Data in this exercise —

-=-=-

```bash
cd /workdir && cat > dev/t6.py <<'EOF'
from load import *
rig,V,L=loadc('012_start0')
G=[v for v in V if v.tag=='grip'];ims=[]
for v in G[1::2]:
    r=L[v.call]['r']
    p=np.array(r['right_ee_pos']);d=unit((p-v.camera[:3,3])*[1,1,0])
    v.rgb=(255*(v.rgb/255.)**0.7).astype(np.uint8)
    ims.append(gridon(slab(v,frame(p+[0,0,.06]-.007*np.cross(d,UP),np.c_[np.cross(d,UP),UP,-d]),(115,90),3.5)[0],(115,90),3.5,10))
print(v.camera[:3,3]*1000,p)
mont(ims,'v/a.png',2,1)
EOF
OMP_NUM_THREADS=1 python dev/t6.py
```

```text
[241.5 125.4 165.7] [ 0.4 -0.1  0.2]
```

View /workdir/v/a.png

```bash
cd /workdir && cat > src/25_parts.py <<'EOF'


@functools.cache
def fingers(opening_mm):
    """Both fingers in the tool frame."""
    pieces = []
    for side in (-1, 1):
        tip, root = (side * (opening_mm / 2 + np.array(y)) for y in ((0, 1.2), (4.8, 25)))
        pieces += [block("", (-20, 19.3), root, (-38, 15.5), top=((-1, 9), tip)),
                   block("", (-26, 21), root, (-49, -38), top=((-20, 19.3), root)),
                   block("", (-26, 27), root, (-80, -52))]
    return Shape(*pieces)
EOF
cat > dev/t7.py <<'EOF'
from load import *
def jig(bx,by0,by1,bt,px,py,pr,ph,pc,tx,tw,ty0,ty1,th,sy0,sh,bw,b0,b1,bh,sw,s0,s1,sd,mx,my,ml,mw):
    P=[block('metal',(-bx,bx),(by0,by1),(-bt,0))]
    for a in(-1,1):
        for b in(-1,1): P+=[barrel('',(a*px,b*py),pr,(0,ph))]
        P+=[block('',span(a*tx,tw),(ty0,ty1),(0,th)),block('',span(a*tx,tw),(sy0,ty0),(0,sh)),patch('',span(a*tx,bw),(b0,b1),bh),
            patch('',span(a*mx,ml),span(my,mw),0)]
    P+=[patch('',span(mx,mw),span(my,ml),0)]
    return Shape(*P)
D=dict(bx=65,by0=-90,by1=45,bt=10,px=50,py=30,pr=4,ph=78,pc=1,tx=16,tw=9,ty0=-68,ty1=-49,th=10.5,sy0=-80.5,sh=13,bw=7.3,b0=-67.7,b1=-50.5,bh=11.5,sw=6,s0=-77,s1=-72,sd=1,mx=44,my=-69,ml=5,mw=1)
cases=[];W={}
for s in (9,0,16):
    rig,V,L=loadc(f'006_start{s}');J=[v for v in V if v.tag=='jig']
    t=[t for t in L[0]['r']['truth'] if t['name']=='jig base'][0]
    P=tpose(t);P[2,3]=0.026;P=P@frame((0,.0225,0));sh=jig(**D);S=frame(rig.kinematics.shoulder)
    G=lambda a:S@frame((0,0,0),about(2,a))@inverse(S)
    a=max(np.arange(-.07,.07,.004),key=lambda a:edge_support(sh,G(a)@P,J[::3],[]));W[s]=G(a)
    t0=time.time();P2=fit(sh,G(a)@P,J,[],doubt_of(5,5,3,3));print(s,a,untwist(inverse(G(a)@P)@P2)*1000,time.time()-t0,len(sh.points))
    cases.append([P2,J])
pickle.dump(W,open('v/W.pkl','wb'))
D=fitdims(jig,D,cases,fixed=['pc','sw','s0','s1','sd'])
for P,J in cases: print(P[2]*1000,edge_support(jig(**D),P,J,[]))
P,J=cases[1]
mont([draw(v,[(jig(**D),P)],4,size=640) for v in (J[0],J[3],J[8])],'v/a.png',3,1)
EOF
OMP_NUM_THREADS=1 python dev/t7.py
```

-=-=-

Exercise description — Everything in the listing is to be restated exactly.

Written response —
```bash
cd /workdir && cat > dev/t6.py <<'EOF'
from load import *
rig,V,L=loadc('012_start0')
G=[v for v in V if v.tag=='grip'];ims=[]
for v in G[1::2]:
    r=L[v.call]['r']
    p=np.array(r['right_ee_pos']);d=unit((p-v.camera[:3,3])*[1,1,0])
    v.rgb=(255*(v.rgb/255.)**0.7).astype(np.uint8)
    ims.append(gridon(slab(v,frame(p+[0,0,.06]-.007*np.cross(d,UP),np.c_[np.cross(d,UP),UP,-d]),(115,90),3.5)[0],(115,90),3.5,10))
print(v.camera[:3,3]*1000,p)
mont(ims,'v/a.png',2,1)
EOF
OMP_NUM_THREADS=1 python dev/t6.py
```

```text
[241.5 125.4 165.7] [ 0.4 -0.1  0.2]
```

View /workdir/v/a.png

```bash
cd /workdir && cat > src/25_parts.py <<'EOF'


@functools.cache
def fingers(opening_mm):
    """Both fingers in the tool frame."""
    pieces = []
    for side in (-1, 1):
        tip, root = (side * (opening_mm / 2 + np.array(y)) for y in ((0, 1.2), (4.8, 25)))
        pieces += [block("", (-20, 19.3), root, (-38, 15.5), top=((-1, 9), tip)),
                   block("", (-26, 21), root, (-49, -38), top=((-20, 19.3), root)),
                   block("", (-26, 27), root, (-80, -52))]
    return Shape(*pieces)
EOF
cat > dev/t7.py <<'EOF'
from load import *
def jig(bx,by0,by1,bt,px,py,pr,ph,pc,tx,tw,ty0,ty1,th,sy0,sh,bw,b0,b1,bh,sw,s0,s1,sd,mx,my,ml,mw):
    P=[block('metal',(-bx,bx),(by0,by1),(-bt,0))]
    for a in(-1,1):
        for b in(-1,1): P+=[barrel('',(a*px,b*py),pr,(0,ph))]
        P+=[block('',span(a*tx,tw),(ty0,ty1),(0,th)),block('',span(a*tx,tw),(sy0,ty0),(0,sh)),patch('',span(a*tx,bw),(b0,b1),bh),
            patch('',span(a*mx,ml),span(my,mw),0)]
    P+=[patch('',span(mx,mw),span(my,ml),0)]
    return Shape(*P)
D=dict(bx=65,by0=-90,by1=45,bt=10,px=50,py=30,pr=4,ph=78,pc=1,tx=16,tw=9,ty0=-68,ty1=-49,th=10.5,sy0=-80.5,sh=13,bw=7.3,b0=-67.7,b1=-50.5,bh=11.5,sw=6,s0=-77,s1=-72,sd=1,mx=44,my=-69,ml=5,mw=1)
cases=[];W={}
for s in (9,0,16):
    rig,V,L=loadc(f'006_start{s}');J=[v for v in V if v.tag=='jig']
    t=[t for t in L[0]['r']['truth'] if t['name']=='jig base'][0]
    P=tpose(t);P[2,3]=0.026;P=P@frame((0,.0225,0));sh=jig(**D);S=frame(rig.kinematics.shoulder)
    G=lambda a:S@frame((0,0,0),about(2,a))@inverse(S)
    a=max(np.arange(-.07,.07,.004),key=lambda a:edge_support(sh,G(a)@P,J[::3],[]));W[s]=G(a)
    t0=time.time();P2=fit(sh,G(a)@P,J,[],doubt_of(5,5,3,3));print(s,a,untwist(inverse(G(a)@P)@P2)*1000,time.time()-t0,len(sh.points))
    cases.append([P2,J])
pickle.dump(W,open('v/W.pkl','wb'))
D=fitdims(jig,D,cases,fixed=['pc','sw','s0','s1','sd'])
for P,J in cases: print(P[2]*1000,edge_support(jig(**D),P,J,[]))
P,J=cases[1]
mont([draw(v,[(jig(**D),P)],4,size=640) for v in (J[0],J[3],J[8])],'v/a.png',3,1)
EOF
OMP_NUM_THREADS=1 python dev/t7.py
```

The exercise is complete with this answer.